Lukratywny kontrakt Wybrzeża z Soerensenem
Soerensen po przegranej batalii o Metalkas 2 Ekstraligę zwrócił uwagę na problem finansowy Wybrzeża, ale w odróżnieniu od swoich rodaków (Niels Kristian Iversen i Benjamin Basso odeszli) postanowił zostać na kolejny sezon i ewidentnie na tym skorzystał. Z naszych informacji wynika, że podpisał lukratywny kontrakt na 2026.
Nieoficjalnie wiemy, że Soerensen ma dostać aż 380 tysięcy złotych za podpis i 2,7 tysiąca za punkt przy dwucyfrowej meczowej zdobyczy. To oznacza, że przy 160 punktach Soerensen zarobi w przyszłym roku blisko 800 tysięcy złotych. Jeszcze nikt nigdy nie zgarnął takich pieniędzy w KLŻ. Soerensena w 2026 może wyprzedzić jedynie Nicki Pedersen, o ile zdecyduje się na kontrakt w Speedway Kraków. 3-krotny mistrz świata dostał ofertę, dzięki której może zgarnąć nawet milion złotych.

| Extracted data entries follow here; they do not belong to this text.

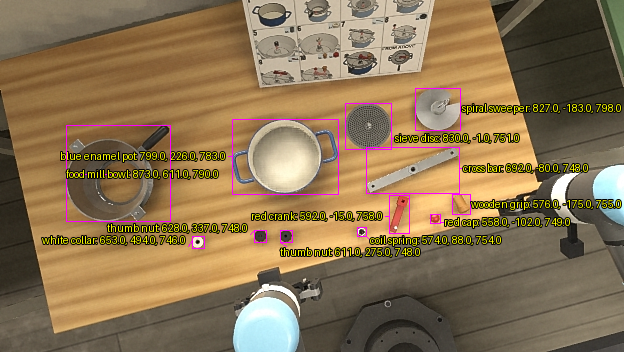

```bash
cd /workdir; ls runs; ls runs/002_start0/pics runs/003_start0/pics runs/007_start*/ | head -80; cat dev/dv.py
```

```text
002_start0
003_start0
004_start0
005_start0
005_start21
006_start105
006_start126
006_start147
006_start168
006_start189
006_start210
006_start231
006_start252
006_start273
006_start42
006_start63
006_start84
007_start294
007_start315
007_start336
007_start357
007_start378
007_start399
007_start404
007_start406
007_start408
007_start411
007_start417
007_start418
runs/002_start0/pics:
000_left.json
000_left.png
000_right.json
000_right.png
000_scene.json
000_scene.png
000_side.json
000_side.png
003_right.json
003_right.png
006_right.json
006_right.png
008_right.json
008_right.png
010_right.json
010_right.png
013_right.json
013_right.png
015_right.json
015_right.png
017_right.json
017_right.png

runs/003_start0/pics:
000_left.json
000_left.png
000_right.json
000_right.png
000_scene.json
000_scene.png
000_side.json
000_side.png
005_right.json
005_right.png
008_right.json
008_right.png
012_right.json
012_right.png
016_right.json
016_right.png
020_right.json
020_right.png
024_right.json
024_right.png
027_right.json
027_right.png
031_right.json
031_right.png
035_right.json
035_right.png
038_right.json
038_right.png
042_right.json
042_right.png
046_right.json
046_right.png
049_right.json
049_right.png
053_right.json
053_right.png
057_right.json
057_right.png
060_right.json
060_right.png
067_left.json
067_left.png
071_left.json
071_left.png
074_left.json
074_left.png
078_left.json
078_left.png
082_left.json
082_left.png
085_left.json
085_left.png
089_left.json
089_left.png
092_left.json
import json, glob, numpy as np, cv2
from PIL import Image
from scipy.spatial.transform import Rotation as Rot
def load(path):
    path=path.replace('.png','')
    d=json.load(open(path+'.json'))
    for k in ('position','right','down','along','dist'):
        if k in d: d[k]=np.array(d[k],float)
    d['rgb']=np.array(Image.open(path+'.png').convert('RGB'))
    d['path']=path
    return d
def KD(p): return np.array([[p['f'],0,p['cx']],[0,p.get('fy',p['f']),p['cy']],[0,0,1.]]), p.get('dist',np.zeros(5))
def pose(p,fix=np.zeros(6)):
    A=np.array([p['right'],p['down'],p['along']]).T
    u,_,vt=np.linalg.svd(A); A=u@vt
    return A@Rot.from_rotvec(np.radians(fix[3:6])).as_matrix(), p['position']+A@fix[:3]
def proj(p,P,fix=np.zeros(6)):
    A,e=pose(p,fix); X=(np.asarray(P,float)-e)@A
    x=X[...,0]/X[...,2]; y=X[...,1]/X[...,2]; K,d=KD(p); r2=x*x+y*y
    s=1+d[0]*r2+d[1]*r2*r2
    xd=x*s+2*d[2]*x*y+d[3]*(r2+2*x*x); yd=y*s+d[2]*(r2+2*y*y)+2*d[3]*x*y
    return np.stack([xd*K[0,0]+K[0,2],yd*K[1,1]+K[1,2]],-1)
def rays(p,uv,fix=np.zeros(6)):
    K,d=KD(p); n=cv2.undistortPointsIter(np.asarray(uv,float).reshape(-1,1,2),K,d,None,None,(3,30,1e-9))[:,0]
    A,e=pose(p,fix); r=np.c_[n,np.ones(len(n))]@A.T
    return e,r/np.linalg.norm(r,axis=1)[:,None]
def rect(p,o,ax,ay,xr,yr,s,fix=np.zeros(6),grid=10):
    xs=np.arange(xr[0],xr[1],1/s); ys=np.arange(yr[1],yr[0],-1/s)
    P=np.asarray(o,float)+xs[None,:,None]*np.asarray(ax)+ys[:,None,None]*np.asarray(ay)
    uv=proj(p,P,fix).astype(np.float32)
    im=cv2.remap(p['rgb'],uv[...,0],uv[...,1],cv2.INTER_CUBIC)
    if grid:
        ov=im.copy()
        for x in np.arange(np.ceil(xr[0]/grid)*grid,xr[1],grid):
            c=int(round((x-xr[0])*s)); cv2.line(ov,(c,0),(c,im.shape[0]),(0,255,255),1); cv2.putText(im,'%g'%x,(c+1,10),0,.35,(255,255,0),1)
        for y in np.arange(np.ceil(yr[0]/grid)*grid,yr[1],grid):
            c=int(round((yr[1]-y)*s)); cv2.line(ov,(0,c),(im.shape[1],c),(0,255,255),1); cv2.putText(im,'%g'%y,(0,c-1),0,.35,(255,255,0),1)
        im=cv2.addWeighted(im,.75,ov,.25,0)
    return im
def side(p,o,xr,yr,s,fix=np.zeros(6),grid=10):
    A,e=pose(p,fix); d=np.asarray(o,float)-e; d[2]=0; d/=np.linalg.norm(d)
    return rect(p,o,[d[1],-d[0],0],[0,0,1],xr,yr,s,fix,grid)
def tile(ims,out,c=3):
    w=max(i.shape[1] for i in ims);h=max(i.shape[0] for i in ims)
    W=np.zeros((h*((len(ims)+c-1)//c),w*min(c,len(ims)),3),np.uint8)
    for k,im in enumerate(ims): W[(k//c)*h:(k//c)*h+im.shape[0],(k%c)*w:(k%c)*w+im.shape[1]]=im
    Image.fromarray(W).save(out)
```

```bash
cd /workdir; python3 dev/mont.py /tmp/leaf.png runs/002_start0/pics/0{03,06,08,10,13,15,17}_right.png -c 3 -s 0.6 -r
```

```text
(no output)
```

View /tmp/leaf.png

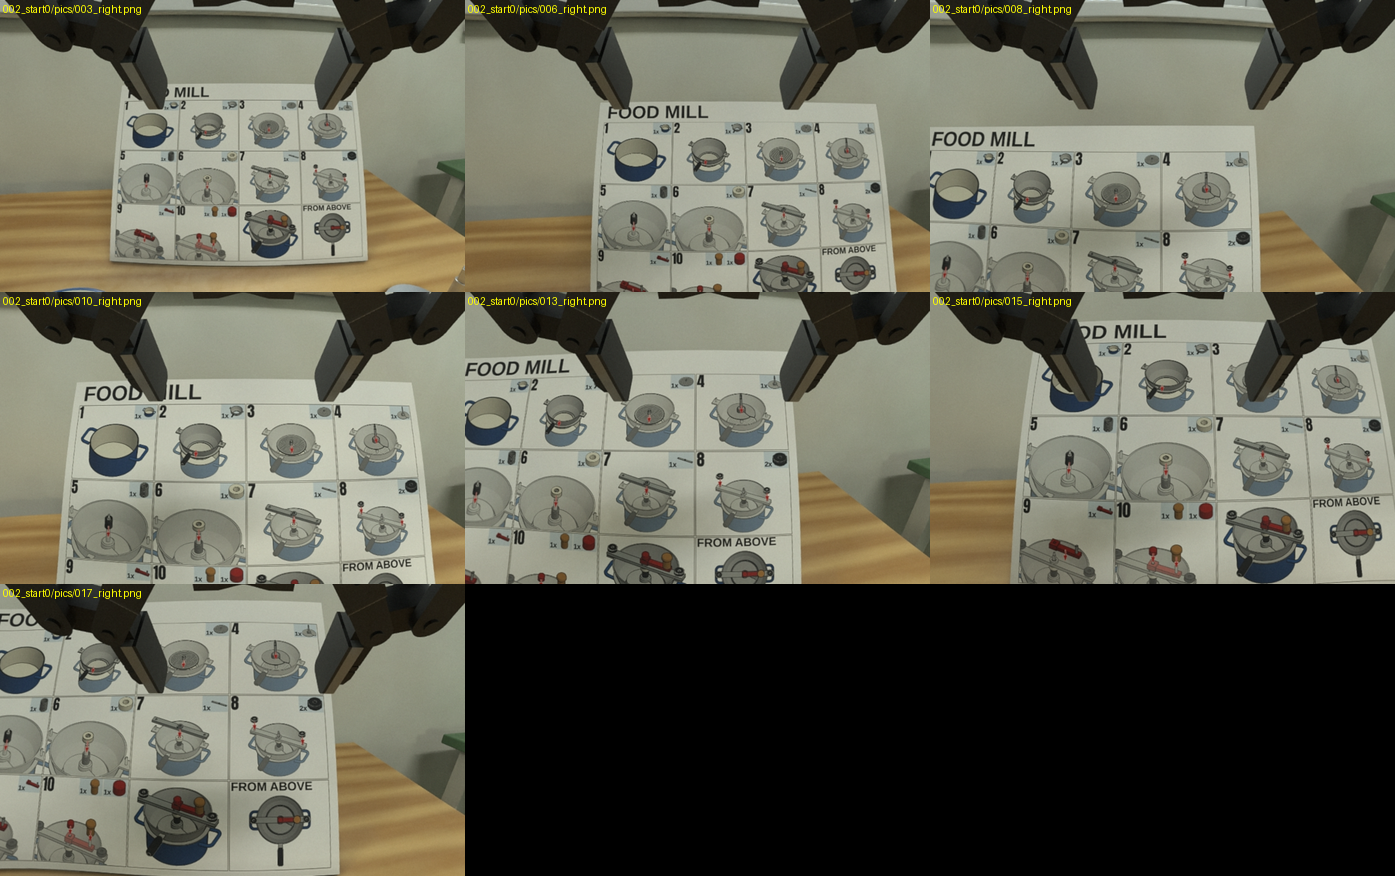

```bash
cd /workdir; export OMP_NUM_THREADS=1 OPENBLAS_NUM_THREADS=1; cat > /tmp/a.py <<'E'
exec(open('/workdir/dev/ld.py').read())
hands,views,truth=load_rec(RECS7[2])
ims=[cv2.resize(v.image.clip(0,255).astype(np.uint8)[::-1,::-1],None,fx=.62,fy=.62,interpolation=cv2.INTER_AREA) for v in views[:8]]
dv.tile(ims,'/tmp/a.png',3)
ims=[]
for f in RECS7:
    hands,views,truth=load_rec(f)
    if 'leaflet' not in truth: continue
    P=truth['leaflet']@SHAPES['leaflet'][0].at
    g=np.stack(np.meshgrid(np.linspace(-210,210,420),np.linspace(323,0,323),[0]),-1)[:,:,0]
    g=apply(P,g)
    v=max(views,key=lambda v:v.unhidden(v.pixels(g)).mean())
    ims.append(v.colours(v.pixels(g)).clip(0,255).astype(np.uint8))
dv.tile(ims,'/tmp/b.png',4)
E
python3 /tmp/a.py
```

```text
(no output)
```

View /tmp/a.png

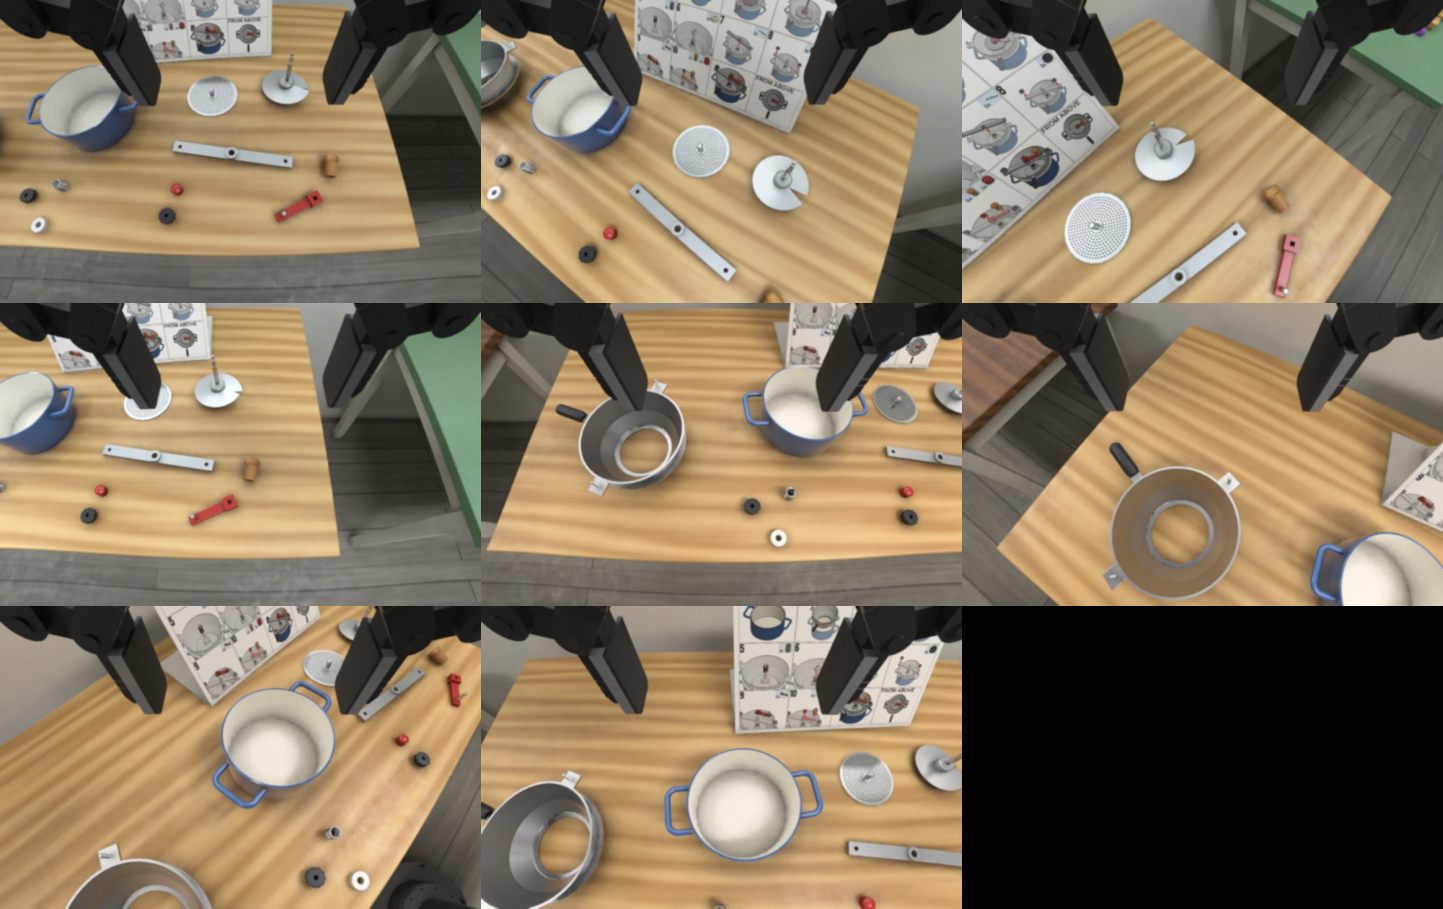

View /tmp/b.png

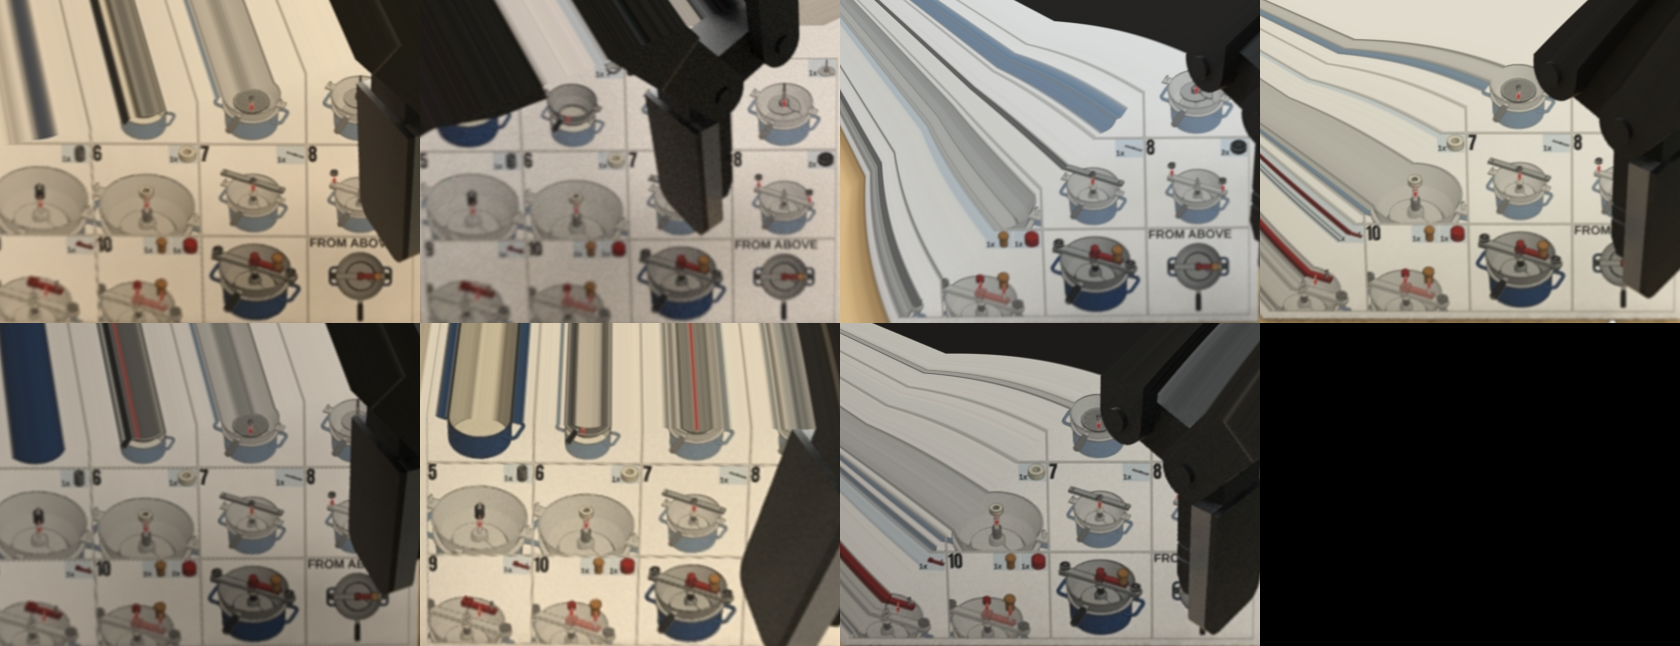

Te liczby wbijają w fotel. Soerensen z kontraktem i przysługą
Umówmy się jednak, że Soerensen to nie Pedersen. I w jego przypadku już nawet te 380 tysięcy za podpis, to kwota, która zwyczajnie wbija w fotel. I to z całą mocą zważywszy na okoliczności sprawy i na to, że jeszcze nieco ponad dwa miesiące temu nie wszystkie sprawy na linii zawodnik - klub były wyjaśnione.
A Soerensen nie tylko został, ale i ściągnął do Wybrzeża swojego rodaka Niklasa Holma Jakobsena. 18-letni talent z Danii przyznał, że Wybrzeże polecił mu Soerensen. Dodał też, że szepnął słówko działaczom w klubie i rozmowy poszły bardzo gładko.
Skład Wybrzeże robi wrażenie. Są w nim tani zawodnicy
Zasadniczo Wybrzeże pozbierało się dość szybko po nieudanym sezonie 2025 i przegranym finale KLŻ. Nie ma Iversena i Basso, ale kilka sukcesów na transferowej giełdzie klub jednak osiągnął. Zatrzymanie Soerensena, to jeden z nich. Kolejny to sprowadzenie Jacoba Thorssella z Texom Stali Rzeszów. Do tego dochodzą: Casper Henriksson, Miłosz Wysocki, Krystian Pieszczek i juniorzy Jakub Malina i Jakub Redzimski.
Warto dodać, że ten nowy skład nie został zbudowany nie wiadomo, jakim kosztem. Z jednej strony jest drogi Soerensen, ale uważany za wielką nadzieję szwedzkiego żużla Henriksson dostał jedynie 75 tysięcy złotych za podpis i 1,8 tysiąca za punkt. A Wysocki, objawienie sezonu 2025, nie dostał za podpis grosza (amatorski kontrakt), a za punkt ma widełki od 1,7 do 2 tysięcy.